Abstract:
Objective To investigate the correlation between serum nuclear factor E2-related factor 2 (Nrf2), silent regulatory protein 3 (SIRT3), perilipin 5 (PLIN5) and left ventricular remodeling (LVR) in patients with chronic heart failure (CHF), and its predictive value for prognosis.

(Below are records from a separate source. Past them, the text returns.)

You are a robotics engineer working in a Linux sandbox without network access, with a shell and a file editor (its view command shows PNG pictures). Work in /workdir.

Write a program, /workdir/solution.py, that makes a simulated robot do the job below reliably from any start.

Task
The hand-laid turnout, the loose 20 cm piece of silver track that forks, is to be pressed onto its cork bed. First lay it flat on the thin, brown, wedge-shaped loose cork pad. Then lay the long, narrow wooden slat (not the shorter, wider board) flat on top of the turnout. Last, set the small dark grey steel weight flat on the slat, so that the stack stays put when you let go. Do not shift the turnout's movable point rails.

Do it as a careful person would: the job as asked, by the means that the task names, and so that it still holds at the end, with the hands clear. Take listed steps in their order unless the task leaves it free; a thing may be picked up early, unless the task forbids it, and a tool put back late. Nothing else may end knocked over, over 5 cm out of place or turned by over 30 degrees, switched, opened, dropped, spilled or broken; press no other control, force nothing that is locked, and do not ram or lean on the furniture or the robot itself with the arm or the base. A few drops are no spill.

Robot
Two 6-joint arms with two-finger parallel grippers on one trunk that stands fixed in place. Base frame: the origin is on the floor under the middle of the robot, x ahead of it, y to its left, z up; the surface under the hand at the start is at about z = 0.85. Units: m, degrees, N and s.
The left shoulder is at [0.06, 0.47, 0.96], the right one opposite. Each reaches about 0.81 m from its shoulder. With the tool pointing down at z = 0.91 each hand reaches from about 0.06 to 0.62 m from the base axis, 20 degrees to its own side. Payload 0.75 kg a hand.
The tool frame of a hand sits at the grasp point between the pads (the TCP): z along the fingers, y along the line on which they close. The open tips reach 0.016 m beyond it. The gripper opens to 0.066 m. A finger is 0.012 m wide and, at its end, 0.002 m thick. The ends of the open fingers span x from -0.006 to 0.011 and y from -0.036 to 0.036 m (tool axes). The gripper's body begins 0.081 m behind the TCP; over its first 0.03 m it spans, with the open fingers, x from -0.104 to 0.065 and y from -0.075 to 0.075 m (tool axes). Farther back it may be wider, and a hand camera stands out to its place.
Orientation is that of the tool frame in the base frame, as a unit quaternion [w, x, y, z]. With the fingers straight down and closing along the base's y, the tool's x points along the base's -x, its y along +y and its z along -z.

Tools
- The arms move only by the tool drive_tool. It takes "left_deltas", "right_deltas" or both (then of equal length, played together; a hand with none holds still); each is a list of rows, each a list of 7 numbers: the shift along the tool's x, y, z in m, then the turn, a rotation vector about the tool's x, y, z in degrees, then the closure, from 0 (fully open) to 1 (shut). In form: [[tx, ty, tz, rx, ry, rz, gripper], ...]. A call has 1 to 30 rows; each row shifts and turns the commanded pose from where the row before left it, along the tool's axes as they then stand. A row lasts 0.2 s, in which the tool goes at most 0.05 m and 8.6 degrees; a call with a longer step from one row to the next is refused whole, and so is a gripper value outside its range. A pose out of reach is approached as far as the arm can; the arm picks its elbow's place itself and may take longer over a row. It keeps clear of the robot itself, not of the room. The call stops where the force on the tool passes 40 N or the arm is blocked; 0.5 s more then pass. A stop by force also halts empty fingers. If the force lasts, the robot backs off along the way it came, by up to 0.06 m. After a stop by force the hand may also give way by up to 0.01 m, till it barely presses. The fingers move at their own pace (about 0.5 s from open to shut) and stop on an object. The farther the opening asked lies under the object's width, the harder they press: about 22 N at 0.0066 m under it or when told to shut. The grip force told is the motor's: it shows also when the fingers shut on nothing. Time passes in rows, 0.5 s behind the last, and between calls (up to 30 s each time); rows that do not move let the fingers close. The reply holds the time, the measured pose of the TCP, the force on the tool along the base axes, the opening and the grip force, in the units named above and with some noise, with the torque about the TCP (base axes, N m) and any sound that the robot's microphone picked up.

Methods Two hundred patients with CHF were selected as the observation group, and another 100 healthy individuals undergoing physical examinations during the same period were selected as the control group. The levels of serum Nrf2, SIRT3, PLIN5 and LVR indicatorsleft ventricular end-diastolic posterior wall thickness (LVPWT), end-diastolic ventricular septal thickness (IVST), left ventricular mass index (LVMI) were compared between two groups. The Pearson method was used to analyze the correlation between serum Nrf2, SIRT3, PLIN5 and ventricular remodeling. The patients were followed up for 9 months, and divided into the good prognosis and poor prognosis patients according to the prognosis. The baseline data and levels of serum Nrf2, SIRT3 and PLIN5 of patients with different prognoses were compared. The logistic regression was used to analyze the relationship between serum Nrf2, SIRT3, PLIN5 and prognosis of CHF patients. The receiver operating characteristic (ROC) curve was used to analyze the efficacy of serum Nrf2, SIRT3 and PLIN5 in predicting prognosis.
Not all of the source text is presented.